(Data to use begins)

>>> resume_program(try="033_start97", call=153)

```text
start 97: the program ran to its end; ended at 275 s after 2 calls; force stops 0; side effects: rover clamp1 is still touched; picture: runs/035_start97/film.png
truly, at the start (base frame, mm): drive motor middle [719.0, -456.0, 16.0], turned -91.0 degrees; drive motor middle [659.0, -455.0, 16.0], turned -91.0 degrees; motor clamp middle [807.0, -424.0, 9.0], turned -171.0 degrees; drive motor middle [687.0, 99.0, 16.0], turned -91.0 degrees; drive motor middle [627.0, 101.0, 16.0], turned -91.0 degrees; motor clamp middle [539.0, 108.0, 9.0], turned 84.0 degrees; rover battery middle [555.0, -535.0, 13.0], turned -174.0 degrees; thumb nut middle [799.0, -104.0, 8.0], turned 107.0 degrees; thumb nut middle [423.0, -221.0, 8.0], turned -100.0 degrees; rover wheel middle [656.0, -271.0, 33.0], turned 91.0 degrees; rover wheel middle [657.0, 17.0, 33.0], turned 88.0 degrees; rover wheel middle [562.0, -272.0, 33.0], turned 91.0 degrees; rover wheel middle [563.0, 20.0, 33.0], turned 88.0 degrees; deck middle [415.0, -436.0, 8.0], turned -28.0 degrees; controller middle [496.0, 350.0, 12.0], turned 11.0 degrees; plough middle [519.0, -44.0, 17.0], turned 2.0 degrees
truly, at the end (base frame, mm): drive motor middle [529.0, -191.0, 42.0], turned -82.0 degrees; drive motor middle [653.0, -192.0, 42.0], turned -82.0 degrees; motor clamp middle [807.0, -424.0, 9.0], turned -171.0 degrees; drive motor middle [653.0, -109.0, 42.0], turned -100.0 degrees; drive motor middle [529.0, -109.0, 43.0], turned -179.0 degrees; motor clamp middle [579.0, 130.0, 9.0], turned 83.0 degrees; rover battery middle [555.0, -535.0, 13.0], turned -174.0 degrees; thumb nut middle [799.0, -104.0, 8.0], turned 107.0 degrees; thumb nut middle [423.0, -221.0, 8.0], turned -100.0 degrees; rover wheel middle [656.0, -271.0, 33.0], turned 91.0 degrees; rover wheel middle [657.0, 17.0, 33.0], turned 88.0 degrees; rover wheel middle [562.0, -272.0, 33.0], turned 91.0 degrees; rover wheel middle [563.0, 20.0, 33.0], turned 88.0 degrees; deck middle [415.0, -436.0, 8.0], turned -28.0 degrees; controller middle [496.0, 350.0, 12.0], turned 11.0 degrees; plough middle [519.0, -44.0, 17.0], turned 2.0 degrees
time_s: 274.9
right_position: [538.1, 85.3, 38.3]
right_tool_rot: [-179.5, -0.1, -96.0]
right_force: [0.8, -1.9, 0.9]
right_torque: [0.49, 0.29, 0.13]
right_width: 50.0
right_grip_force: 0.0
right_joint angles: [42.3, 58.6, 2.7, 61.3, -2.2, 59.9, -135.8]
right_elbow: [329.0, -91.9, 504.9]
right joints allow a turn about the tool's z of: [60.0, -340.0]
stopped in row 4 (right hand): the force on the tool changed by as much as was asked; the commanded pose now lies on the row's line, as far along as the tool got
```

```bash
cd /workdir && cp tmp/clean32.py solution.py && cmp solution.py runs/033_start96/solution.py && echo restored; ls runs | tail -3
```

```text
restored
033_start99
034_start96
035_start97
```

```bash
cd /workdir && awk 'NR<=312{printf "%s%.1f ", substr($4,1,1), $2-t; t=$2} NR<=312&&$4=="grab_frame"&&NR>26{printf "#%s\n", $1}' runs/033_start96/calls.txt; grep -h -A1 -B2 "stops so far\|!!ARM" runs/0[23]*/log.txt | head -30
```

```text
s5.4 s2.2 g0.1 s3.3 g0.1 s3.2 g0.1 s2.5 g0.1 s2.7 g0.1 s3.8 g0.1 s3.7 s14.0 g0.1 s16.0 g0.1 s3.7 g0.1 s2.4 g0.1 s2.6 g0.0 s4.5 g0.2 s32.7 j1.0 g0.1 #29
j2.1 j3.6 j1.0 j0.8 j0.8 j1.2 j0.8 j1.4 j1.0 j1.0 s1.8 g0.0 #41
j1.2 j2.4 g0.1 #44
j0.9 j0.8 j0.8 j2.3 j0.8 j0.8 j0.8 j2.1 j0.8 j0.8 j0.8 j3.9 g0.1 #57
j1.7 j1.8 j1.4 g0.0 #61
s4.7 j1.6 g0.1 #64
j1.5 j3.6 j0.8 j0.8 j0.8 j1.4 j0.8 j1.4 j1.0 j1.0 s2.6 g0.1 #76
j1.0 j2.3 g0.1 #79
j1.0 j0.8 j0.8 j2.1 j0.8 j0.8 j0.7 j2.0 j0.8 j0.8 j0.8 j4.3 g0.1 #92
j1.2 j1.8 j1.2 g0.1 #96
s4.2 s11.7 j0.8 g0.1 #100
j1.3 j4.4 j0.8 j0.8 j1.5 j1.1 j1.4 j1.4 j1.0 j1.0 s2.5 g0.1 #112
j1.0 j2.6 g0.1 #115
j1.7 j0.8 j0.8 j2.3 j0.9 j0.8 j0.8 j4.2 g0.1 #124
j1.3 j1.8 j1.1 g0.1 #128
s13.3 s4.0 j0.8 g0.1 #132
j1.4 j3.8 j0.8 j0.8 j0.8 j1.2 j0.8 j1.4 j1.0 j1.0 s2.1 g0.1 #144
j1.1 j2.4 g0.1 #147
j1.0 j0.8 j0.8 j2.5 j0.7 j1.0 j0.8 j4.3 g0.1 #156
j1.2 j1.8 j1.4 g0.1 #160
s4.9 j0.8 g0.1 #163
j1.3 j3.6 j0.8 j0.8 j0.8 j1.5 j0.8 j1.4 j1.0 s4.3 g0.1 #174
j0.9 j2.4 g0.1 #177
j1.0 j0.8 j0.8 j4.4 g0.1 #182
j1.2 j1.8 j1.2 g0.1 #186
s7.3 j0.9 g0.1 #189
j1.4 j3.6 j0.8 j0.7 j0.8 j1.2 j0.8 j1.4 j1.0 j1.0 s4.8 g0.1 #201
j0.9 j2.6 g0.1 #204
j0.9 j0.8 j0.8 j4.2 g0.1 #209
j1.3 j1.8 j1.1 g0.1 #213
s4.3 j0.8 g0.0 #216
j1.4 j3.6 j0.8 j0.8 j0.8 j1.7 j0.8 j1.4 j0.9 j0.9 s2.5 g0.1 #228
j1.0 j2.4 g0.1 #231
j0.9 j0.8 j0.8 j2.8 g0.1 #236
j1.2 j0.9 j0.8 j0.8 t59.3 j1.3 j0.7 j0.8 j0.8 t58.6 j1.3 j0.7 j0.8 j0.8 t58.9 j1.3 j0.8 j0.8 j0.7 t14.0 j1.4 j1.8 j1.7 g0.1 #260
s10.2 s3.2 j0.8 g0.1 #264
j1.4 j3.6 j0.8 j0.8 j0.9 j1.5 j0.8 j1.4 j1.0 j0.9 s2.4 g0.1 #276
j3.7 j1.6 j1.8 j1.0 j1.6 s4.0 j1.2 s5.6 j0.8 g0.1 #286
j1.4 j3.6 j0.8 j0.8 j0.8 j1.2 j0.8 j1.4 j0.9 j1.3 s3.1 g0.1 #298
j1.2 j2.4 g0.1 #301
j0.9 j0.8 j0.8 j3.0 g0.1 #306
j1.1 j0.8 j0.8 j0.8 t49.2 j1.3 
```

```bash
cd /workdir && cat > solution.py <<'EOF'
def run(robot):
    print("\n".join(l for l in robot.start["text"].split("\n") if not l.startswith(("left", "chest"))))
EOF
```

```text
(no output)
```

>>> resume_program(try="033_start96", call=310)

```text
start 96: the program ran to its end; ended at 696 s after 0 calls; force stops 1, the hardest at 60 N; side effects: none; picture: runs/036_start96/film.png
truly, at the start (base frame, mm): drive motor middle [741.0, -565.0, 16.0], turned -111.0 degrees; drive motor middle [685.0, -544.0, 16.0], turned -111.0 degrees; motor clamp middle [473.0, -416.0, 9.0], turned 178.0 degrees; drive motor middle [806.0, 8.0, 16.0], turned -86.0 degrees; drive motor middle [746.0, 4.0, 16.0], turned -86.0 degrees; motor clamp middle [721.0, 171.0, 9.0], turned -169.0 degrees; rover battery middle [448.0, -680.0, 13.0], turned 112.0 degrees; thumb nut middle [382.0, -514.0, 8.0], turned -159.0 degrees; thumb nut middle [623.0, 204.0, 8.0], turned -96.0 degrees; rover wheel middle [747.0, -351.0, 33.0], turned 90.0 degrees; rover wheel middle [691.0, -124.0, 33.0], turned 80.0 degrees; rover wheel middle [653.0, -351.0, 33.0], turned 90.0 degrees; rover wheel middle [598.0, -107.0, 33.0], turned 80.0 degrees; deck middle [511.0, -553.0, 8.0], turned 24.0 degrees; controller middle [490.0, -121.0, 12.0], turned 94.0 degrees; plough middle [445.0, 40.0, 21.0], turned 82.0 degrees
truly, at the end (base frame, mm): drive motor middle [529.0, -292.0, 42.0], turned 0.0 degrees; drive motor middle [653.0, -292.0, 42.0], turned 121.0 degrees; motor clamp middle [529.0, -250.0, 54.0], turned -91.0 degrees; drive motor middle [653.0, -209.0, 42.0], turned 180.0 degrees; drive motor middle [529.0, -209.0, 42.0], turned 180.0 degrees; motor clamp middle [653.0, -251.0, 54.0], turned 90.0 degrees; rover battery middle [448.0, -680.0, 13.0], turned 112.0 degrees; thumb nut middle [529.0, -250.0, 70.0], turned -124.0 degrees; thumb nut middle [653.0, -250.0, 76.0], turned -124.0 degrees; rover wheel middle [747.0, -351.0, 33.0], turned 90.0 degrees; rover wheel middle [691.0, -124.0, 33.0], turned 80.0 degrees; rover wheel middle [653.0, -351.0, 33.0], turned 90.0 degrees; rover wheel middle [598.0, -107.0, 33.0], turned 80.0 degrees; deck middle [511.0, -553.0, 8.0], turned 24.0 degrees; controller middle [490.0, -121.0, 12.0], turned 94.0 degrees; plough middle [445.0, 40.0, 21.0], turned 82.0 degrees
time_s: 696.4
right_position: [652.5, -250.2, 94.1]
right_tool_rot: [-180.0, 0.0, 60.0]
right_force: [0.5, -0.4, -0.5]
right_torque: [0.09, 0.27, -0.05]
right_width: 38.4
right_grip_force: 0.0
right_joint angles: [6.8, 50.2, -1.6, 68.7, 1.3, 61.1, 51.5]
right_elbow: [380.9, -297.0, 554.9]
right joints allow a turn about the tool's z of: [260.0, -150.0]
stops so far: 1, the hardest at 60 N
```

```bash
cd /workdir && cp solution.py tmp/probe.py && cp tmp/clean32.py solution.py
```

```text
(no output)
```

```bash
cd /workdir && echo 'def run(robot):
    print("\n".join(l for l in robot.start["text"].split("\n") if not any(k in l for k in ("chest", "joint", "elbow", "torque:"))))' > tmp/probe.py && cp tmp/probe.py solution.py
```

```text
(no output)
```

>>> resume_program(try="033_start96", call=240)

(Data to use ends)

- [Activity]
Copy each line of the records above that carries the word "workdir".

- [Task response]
cd /workdir && cp tmp/clean32.py solution.py && cmp solution.py runs/033_start96/solution.py && echo restored; ls runs | tail -3
cd /workdir && awk 'NR<=312{printf "%s%.1f ", substr($4,1,1), $2-t; t=$2} NR<=312&&$4=="grab_frame"&&NR>26{printf "#%s\n", $1}' runs/033_start96/calls.txt; grep -h -A1 -B2 "stops so far\|!!ARM" runs/0[23]*/log.txt | head -30
cd /workdir && cat > solution.py <<'EOF'
cd /workdir && cp solution.py tmp/probe.py && cp tmp/clean32.py solution.py
cd /workdir && echo 'def run(robot):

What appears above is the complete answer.